Bank of England raises rates but uncertainty remains after split vote
(Alliance News) - The Bank of England raised UK interest rates by 50 basis points on Thursday, as expected, but its outlook was more dovish than expected, giving investors much to think about before the new year.
The central bank raised rates to 3.50% from 3.0% previously. Market consensus, as cited by FXStreet, had expected this rise by Threadneedle street.
Six members backed the half a percent hike, while Swati Dhingra and Silvana Tenryro backed no change. Catherine Mann meanwhile favoured a larger 75 basis point hike. At its last meeting in November, the bank increased the bank rate by 0.75% to 3.0% by a majority of seven to two.
The difference in votes highlights the challenges facing the Bank of England as the new year approaches and points to the potential for a dovish pivot sooner than expected.
The monetary policy committee said that there are "considerable" uncertainties around the UK's outlook and confirmed that it will respond as "forcefully, as necessary". But given the uncertainty, analysts are divided as to what 'forcefully' really means.
ING's James Smith said that while the bank "warning that it could act 'forcefully' if required... curiously the meeting minutes suggest that a 50bp rate hike meets this definition. Not only does that suggest there’s a high bar for returning to 75bp rate hike increments, but at a stretch you could also say it lays the groundwork for a further slowdown in the pace of hikes to 25bp increments from the new year," he continued.
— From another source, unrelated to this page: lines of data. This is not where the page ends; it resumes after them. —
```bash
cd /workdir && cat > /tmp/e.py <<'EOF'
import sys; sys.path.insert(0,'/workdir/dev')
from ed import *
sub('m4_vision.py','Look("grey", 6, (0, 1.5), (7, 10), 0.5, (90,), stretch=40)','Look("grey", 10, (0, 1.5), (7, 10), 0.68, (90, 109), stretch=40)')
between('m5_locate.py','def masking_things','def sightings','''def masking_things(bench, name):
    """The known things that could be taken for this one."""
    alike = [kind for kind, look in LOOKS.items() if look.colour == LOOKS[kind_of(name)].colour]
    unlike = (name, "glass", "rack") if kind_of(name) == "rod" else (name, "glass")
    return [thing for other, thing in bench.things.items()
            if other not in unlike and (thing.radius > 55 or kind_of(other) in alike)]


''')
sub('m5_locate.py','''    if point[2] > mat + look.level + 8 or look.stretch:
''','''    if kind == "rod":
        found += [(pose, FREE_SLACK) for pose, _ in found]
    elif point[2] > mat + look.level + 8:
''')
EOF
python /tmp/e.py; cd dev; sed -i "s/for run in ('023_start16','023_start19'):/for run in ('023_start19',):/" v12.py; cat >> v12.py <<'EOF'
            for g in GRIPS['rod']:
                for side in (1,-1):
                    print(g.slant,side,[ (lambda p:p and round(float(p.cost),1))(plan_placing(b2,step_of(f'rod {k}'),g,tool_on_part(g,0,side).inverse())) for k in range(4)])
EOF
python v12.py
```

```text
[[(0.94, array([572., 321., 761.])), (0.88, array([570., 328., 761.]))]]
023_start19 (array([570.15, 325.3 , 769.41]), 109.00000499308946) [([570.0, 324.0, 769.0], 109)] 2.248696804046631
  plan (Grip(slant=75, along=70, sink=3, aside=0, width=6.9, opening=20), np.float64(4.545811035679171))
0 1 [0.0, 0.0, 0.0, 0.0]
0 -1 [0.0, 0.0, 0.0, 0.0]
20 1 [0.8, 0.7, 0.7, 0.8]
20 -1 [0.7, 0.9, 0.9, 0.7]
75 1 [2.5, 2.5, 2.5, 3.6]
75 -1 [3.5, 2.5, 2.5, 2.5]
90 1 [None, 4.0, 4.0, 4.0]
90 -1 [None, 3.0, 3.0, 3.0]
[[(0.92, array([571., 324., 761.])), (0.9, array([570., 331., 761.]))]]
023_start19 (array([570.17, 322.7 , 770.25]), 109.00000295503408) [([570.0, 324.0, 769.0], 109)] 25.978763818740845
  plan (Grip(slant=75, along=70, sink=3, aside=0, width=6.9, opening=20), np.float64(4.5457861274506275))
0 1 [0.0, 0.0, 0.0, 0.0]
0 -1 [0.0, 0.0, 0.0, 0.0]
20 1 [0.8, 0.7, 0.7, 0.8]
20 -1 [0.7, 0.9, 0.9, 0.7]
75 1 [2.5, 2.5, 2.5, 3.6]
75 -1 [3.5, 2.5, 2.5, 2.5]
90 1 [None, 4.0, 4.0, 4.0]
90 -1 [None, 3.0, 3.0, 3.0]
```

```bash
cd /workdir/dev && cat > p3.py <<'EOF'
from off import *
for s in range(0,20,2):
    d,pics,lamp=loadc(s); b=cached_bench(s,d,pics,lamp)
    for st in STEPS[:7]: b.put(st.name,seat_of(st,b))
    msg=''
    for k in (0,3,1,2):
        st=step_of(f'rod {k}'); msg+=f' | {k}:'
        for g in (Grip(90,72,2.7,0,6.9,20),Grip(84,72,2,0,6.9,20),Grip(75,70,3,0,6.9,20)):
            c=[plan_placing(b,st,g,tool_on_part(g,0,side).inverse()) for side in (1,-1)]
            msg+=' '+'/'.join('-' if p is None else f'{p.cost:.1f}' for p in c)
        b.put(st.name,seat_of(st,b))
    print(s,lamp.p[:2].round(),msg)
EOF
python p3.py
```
Smith however noted that "our best guess is the Committee implements another 50bp hike in February before calling it a day."
However, Berenberg's Kallum Pickering said: "The slower pace of tightening versus November, when policymakers hiked by 75bp, signals that a majority on the committee are growing confident that monetary policy is close to turning sufficiently tight to return inflation to the 2% target...Given the still-cautious tone over inflation risks, markets should be prepared for a further 25bp hike at the February meeting."
The uncertainty was unsurprising as the Monetary Policy Committee itself gave little away regarding what its next steps may be.
It said: "Should the economy evolve broadly in line with the November Monetary Policy Report projections, further increases in Bank Rate might be required for a sustainable return of inflation to target [of 2.0%]".
Economists at Pantheon Macroeconomics described this statement as "non-committal".
"This statement implies more than just a singular 25bp hike ahead, but 'might' is very wishy-washy compared to statements earlier this year, when the Committee said that further tightening was 'likely to be' appropriate," they said.
They also expect one further 50bp hike in February, but don't rule out two 25bps hikes.
While the bank was gave few clues about its course of action in its next meeting, it did offer some signals at where the peak for interest rates might sit.
As AJ Bell's Laith Khalaf pointed out: "It was notable that unlike last month, in its latest commentary the Bank didn't choose to take issue with market expectations for future interest rates, which suggests these are now more in tune with what policymakers are thinking, namely a peak of around 4.5% next summer. Clearly there are lots of factors which can move the interest rate peak up or down, but for now 4.5% looks a reasonable working assumption."